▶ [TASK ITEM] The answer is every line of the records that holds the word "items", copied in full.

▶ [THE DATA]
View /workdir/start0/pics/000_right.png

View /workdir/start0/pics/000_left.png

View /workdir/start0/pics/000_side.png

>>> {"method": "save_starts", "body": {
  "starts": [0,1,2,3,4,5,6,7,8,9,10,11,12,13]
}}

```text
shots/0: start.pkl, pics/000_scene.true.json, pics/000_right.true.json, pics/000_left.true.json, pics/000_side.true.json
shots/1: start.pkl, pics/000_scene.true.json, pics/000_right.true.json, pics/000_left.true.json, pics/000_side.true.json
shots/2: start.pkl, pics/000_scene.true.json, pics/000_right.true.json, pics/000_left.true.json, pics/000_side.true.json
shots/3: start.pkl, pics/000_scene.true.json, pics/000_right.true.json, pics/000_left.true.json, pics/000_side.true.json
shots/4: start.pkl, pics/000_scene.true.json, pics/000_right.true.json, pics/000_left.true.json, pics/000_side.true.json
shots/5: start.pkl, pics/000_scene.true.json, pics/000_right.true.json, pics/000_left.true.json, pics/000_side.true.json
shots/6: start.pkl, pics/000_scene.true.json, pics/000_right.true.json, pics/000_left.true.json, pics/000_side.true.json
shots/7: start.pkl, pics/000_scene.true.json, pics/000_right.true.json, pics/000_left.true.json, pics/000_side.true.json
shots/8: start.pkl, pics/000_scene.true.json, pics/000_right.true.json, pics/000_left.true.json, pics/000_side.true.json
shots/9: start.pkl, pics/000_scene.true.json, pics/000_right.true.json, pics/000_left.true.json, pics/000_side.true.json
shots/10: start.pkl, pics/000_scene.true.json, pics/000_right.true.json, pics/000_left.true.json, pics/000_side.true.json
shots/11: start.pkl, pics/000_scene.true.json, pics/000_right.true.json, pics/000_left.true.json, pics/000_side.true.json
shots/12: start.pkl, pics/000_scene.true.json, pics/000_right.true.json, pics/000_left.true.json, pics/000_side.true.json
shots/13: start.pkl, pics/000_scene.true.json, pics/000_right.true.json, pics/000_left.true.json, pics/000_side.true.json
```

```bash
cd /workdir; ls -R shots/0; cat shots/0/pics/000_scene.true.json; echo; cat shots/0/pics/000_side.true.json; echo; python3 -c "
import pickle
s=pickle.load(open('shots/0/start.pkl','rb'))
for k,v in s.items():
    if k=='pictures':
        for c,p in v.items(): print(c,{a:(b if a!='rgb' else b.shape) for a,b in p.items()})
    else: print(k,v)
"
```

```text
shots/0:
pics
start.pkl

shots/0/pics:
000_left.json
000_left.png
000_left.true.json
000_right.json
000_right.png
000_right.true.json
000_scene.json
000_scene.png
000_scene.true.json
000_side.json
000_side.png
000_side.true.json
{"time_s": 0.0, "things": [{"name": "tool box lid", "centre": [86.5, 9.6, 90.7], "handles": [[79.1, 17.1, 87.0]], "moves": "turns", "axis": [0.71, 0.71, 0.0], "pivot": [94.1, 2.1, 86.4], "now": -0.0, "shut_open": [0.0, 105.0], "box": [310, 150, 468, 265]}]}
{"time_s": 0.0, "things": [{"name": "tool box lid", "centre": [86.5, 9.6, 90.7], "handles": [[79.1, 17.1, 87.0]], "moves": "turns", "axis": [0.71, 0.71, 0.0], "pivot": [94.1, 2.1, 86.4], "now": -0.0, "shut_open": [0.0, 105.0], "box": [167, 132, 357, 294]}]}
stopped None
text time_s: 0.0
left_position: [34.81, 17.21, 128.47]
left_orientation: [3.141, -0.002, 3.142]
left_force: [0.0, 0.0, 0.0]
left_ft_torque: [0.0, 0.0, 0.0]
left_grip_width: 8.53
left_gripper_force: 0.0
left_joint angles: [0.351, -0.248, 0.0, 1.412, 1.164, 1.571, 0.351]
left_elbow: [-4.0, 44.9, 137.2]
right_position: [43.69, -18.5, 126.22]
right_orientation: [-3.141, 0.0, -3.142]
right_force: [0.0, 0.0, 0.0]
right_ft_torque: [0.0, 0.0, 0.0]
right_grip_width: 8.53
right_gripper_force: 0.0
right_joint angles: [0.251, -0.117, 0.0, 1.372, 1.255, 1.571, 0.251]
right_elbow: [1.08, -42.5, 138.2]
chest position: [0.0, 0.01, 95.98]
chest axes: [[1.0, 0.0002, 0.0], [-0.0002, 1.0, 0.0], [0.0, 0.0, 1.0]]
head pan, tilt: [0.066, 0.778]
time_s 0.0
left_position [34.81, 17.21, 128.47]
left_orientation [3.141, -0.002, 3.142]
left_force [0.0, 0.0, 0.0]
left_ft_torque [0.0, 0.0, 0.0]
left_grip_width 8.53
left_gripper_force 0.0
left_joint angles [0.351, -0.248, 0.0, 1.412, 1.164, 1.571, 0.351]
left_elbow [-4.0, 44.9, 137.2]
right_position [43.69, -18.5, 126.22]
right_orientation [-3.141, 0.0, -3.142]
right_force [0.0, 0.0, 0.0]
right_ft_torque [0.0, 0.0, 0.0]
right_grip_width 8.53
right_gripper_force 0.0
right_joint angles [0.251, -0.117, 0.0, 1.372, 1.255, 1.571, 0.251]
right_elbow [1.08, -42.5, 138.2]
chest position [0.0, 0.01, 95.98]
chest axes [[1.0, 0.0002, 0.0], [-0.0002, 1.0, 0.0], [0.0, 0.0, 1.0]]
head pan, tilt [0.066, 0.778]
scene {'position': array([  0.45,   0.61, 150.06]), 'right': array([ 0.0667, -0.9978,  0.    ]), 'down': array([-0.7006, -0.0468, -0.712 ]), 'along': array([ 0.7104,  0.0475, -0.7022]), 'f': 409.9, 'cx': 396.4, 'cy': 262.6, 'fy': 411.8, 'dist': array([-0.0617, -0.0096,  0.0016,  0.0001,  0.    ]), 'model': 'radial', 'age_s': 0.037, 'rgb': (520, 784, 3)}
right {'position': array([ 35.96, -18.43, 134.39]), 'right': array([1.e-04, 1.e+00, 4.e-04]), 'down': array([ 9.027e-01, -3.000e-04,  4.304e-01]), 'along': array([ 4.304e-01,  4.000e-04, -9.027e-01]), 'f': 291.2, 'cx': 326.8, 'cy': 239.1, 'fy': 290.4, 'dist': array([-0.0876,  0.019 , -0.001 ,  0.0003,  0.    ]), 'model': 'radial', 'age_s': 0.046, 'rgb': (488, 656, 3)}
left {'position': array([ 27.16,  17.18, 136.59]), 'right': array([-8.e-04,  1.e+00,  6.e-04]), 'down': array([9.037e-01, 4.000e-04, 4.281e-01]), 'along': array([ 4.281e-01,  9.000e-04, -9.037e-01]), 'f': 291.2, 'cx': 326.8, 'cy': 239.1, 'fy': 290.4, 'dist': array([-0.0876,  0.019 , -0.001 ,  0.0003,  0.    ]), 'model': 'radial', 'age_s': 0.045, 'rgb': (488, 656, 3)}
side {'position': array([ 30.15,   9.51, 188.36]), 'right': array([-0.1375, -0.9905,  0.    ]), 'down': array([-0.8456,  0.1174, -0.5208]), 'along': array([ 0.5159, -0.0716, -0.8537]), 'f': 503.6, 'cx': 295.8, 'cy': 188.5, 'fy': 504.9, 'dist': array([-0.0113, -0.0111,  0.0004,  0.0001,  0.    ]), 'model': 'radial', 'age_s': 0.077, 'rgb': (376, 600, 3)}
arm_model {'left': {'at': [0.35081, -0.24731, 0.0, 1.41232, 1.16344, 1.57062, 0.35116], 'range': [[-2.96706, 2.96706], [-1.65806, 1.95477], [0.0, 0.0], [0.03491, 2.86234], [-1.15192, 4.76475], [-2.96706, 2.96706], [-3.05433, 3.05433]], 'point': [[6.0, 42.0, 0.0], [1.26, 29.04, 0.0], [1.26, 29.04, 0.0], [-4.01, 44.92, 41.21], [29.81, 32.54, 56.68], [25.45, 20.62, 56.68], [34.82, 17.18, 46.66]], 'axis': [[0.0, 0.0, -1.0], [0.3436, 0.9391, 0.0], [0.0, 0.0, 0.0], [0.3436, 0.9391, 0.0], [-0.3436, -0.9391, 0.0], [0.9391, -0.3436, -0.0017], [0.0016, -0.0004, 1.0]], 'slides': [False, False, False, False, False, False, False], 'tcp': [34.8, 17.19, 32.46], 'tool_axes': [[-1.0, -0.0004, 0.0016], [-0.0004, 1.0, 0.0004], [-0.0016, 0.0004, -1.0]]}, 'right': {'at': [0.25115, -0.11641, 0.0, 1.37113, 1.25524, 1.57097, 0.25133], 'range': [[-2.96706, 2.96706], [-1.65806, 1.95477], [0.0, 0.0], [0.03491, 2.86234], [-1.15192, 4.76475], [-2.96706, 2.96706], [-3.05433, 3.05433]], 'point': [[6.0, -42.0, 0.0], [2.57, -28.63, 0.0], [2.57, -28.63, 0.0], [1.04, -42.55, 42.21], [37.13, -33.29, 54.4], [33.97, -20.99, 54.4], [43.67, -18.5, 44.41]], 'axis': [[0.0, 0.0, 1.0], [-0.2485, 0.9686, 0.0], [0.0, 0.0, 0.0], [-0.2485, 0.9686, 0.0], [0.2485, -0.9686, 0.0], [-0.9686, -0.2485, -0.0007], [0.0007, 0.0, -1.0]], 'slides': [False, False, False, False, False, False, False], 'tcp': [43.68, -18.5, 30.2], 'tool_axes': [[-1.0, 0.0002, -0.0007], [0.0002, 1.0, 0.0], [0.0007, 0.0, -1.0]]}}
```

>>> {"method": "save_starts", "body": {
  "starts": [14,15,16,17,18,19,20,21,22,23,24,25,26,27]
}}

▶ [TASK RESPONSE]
for k,v in s.items():
        for c,p in v.items(): print(c,{a:(b if a!='rgb' else b.shape) for a,b in p.items()})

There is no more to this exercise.